While Gotti revelled in the celebrity of being an underworld figure, Castellano had been a more restrained and private form of mob boss. Castellano ruled by sheer presence, commanding respect from his underlings, while Gotti was all swagger and bravado. Gotti embraced the drug trafficking that Big Paul had banned and it was Gotti and Castellano’s differences in style that led to the latter’s demise.
Born Constantino Paul Castellano on June 26, 1915 in Brooklyn, his father Giuseppe was a butcher involved in gambling rackets run by the Mangano crime family. Paul dropped out of school at 13 to learn butchering and work in the family shop. He also became involved with the mob.
In 1934 he robbed a haberdasher at gunpoint in Hartford, Connecticut. He and two companions only snatched $51 and Paul used his own car for the getaway, allowing a witness to jot down the numberplate leading to Castellano’s arrest. He steadfastly refused to rat out his two accomplices to get a lighter sentence, earning credibility and trust from the Manganos.
In 1940 he was officially made a member of the Mangano family, working closely with his cousin Carlo Gambino, who was married to Castellano’s sister Catherine. As Carlo rose in the ranks of the family he took Castellano with him. When Vincent Mangano was killed in 1952, Albert Anastasia became boss of the family, naming Gambino as his underboss. But Anastasia was killed in 1957, revenge for his part in Mangano’s death.
Gambino then became head of the family and Castellano was his most trusted underboss.
Castellano was careful to always appear like a legitimate businessman. It was in this direction, white collar crime, that Gambino wanted the family to move, so he anointed Castellano his successor.
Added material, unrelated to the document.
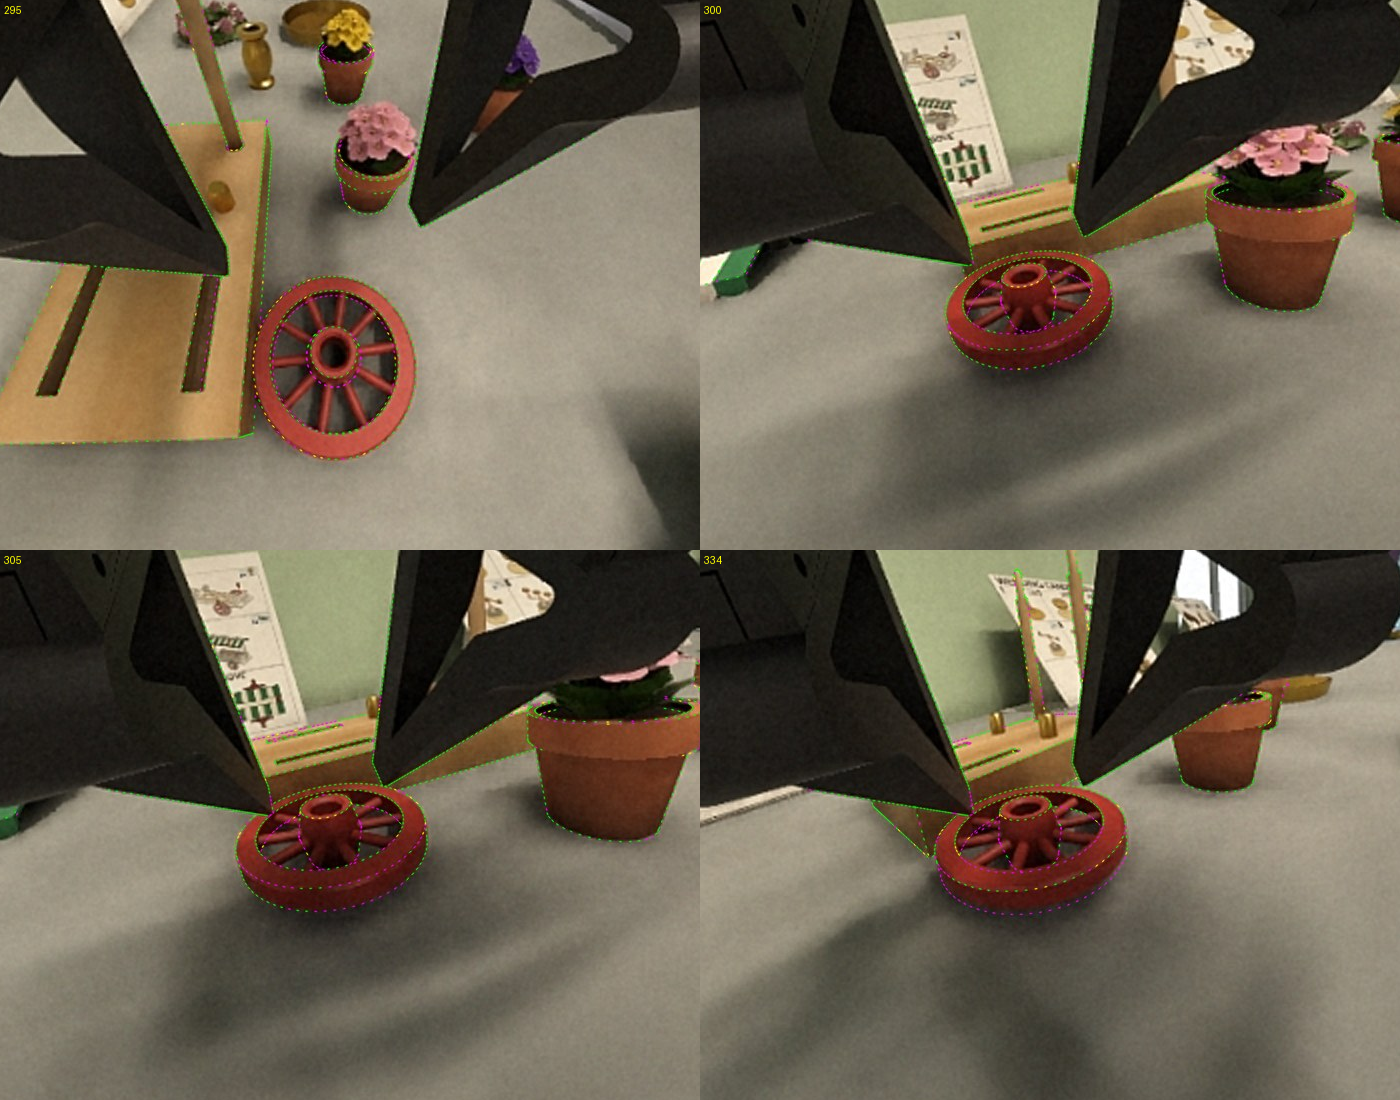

Some factions within the family had expected Aniello “Neil” Dellacroce to be named as the new head of the family and Castellano’s rise caused family friction. Gambino died in 1976 and Castellano’s succession split the family. Gotti began to plot against Castellano.
He was given ammunition when Castellano ordered hits on drug-dealing family members (the killers disposed of bodies in a virtual abattoir set up in an apartment and dumped the remains in landfill).
The FBI broke into Castellano’s home and bugged it in 1983 leading to his arrest and that of several other gang members. Castellano was out on $3 million bail in 1985 when he gave what is seen as a grave insult to his mob brethren by refusing to attend the funeral of Dellacroce, who had died of lung cancer. It was all Gotti needed to make his final move.
Mobsters raided
CASTELLANO and Gambino were two of the 61 mobsters arrested attending the infamous mafia summit held at the home of Joe Barbara in Apalachin New York in 1957.
The meeting was to discuss the division of territories and to head off war between the families, but it had been discovered when local police noticed the sudden influx of expensive cars from around the country to the tiny backwater of Apalachin.
Suspicious about the owners of the cars the police raided the Barbara’s home and netted some big fish in the crime world. For his refusal to answer questions about the meeting in front of a grand jury Castellano was convicted and sentenced to five years prison in 1960. The conviction was later overturned.